BND Scope: Issue 24 - Energy Shock Spreads Across the Economy
A sharp drop in gold prices and a rapid surge in oil… This dual shock triggered by the Iran-centered conflict is reshaping market dynamics. As inflation risks rise, the Fed is leaning toward a more cautious stance; for investors, interest rates, energy, and liquidity conditions are becoming the key drivers.
BND SCOPE
4/9/20263 min read


The Iran war is increasingly being felt beyond energy markets. Disruptions around the Strait of Hormuz — a critical route for global oil supply — are pushing prices higher and creating uncertainty across supply chains.
The effects are already visible. Rising fuel costs are feeding into transportation, production, and even everyday goods. Companies are facing higher input costs, while shortages in key materials like chemicals and industrial inputs are beginning to emerge. Globally, this is translating into slower business activity, with some factories shutting down and companies struggling to meet existing contracts.
Even if the conflict ends soon, the economic impact is likely to persist. Supply disruptions, logistics bottlenecks, and higher energy costs tend to play out over months, not weeks — meaning this shock could have a longer tail than markets initially expected.

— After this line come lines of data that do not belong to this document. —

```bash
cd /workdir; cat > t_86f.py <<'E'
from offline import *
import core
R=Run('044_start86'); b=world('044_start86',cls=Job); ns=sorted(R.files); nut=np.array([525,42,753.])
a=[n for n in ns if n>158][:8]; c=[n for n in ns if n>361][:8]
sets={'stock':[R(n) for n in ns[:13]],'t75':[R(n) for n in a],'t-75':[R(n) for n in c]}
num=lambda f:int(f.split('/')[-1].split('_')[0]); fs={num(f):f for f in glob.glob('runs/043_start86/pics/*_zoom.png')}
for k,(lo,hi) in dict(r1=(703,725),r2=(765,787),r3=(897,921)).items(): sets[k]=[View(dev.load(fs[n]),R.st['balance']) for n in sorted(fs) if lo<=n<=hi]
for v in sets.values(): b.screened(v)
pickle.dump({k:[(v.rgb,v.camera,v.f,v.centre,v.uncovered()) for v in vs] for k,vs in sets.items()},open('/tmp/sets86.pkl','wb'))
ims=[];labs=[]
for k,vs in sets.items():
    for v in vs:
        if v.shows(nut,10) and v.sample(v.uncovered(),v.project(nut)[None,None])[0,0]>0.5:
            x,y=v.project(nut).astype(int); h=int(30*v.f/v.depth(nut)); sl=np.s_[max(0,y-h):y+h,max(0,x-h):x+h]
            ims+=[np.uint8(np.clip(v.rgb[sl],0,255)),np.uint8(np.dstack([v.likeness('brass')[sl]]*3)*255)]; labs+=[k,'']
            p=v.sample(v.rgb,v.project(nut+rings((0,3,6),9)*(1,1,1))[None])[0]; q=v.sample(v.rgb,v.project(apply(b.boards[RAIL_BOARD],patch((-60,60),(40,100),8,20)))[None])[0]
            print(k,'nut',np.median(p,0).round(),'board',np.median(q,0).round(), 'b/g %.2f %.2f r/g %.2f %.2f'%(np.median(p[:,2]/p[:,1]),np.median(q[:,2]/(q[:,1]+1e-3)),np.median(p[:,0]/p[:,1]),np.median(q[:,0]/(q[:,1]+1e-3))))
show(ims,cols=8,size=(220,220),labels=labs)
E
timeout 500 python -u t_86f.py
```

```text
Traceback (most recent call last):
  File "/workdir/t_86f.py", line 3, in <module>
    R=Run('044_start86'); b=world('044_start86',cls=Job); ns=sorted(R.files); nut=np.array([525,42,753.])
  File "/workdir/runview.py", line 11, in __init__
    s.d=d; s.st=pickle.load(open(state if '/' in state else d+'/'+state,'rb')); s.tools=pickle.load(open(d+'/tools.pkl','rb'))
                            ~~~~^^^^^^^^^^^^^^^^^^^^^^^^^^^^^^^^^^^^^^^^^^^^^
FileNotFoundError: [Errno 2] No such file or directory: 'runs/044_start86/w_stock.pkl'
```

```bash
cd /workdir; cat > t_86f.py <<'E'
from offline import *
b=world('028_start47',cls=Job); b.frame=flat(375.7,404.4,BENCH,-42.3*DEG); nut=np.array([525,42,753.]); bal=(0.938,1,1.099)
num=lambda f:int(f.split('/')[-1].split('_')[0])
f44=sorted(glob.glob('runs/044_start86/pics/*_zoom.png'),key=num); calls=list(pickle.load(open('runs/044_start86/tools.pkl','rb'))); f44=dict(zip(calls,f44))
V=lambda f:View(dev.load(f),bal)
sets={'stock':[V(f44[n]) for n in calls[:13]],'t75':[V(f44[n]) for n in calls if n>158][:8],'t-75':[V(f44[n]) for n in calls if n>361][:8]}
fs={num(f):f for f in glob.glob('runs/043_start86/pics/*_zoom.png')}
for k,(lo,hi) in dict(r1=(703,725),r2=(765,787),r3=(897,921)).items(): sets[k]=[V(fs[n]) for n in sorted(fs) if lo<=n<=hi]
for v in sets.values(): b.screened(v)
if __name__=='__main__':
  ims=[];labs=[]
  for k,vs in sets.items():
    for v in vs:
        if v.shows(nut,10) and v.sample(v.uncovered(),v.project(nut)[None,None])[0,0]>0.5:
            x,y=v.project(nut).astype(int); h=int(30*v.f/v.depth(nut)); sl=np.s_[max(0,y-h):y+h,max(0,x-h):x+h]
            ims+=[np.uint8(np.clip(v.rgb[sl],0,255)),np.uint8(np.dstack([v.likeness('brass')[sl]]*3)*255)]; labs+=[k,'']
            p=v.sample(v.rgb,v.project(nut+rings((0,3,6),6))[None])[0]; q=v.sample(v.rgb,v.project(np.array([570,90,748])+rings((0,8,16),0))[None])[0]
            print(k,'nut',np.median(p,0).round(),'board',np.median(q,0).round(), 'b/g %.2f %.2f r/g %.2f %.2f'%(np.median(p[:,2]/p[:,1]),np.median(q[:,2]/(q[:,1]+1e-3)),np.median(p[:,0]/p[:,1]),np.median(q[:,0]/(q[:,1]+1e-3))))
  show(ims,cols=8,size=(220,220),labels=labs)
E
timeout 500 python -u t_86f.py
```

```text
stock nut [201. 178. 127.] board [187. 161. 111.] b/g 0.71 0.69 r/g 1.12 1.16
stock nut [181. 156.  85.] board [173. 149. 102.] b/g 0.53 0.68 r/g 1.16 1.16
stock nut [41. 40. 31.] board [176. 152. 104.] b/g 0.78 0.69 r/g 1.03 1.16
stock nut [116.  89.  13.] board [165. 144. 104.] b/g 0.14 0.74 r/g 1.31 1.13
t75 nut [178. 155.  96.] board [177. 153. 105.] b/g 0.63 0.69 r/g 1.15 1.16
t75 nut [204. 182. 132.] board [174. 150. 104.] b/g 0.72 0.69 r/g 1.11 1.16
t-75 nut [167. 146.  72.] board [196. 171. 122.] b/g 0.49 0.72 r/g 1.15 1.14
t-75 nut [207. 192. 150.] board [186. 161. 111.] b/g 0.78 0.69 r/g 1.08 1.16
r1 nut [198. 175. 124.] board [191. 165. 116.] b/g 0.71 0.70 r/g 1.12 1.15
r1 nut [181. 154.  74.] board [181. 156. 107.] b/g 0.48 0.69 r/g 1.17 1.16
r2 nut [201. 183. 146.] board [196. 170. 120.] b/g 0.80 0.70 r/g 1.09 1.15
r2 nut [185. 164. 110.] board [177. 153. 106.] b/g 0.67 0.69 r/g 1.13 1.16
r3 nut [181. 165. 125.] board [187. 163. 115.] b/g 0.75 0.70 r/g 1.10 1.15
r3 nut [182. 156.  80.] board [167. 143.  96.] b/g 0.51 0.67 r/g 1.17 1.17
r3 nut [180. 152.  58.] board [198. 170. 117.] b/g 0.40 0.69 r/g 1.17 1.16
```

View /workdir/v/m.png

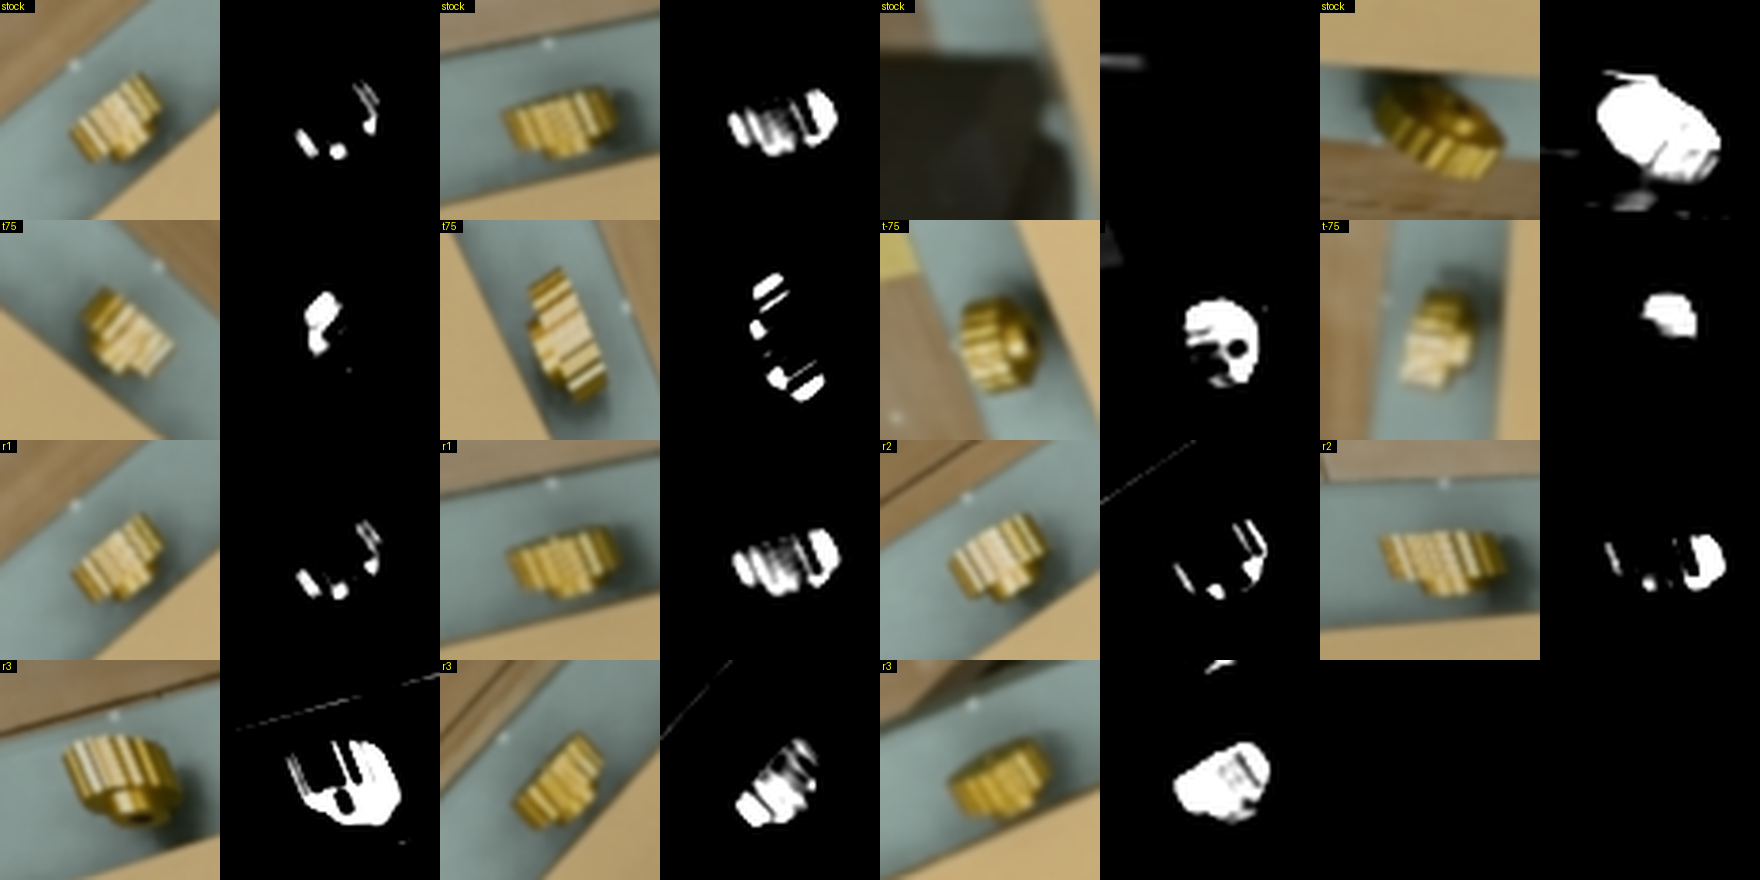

At first glance, the U.S. economy still looks relatively stable. Activity indicators suggest growth around 2.5%, and the latest jobs report showed stronger-than-expected hiring. This indicates that the economy entered the current shock from a position of relative strength.
However, the details tell a more cautious story. Employment components in business surveys are weakening, and input prices are rising sharply. This combination — slowing job momentum alongside rising costs — is exactly what makes the Fed’s job more difficult.
Economists and policymakers are increasingly pointing to a risk of a stagflation-like environment, where inflation rises while growth slows. In such a scenario, the Fed has limited tools: it cannot directly fix supply shocks like oil, but it may still need to keep policy tight to control inflation expectations.
The implication is clear: interest rates may stay higher for longer — and could even rise further if inflation proves persistent.

In recent weeks, one development has started to influence almost every part of the economy: the energy shock triggered by the Iran war. Rising oil prices are no longer just a market story — they are feeding into inflation, interest rates, and real economic activity.
What makes this period different is that the impact is no longer limited to financial markets. We are now seeing early signals across trade, business activity, and consumer behavior, suggesting that the shock is gradually moving from markets into the real economy.
From Oil Prices to Real Economy Pressure
Growth vs Inflation: A More Complicated Fed Outlook
Markets Are Adjusting: Not All “War Trades” Work
Market behavior during this period has also shifted in important ways. One of the clearest signals is that traditional “war trades” are no longer working as expected.
Defense stocks, for example, declined even as the conflict continued. This suggests that much of the “conflict premium” had already been priced in earlier, and investors are now unwinding positions rather than adding new ones. Valuations had already reached elevated levels, limiting further upside despite ongoing geopolitical tension.
At the same time, other parts of the market are reacting more directly to macro pressures. Rising oil prices are pushing up inflation expectations and bond yields, while higher borrowing costs are beginning to weigh on sectors like housing and consumer spending.
Even areas typically seen as defensive are behaving differently. Price movements are increasingly driven not just by risk sentiment, but by positioning, liquidity needs, and interest rate expectations.
Conclusion
The key takeaway from this period is that the shock is no longer contained within markets — it is spreading into the broader economy. Energy prices are feeding into inflation, supply chains, and business activity, increasing the risk of a wider slowdown.
At the same time, the policy backdrop is becoming more complex. A combination of resilient growth, rising inflation pressures, and geopolitical uncertainty leaves the Fed in a difficult position, with no easy path forward.
For investors, this marks a shift in regime. It is no longer just about reacting to market moves, but understanding how those moves translate into real economic outcomes.
In short:
The story is moving from market volatility to economic impact — and that is where the real risk begins.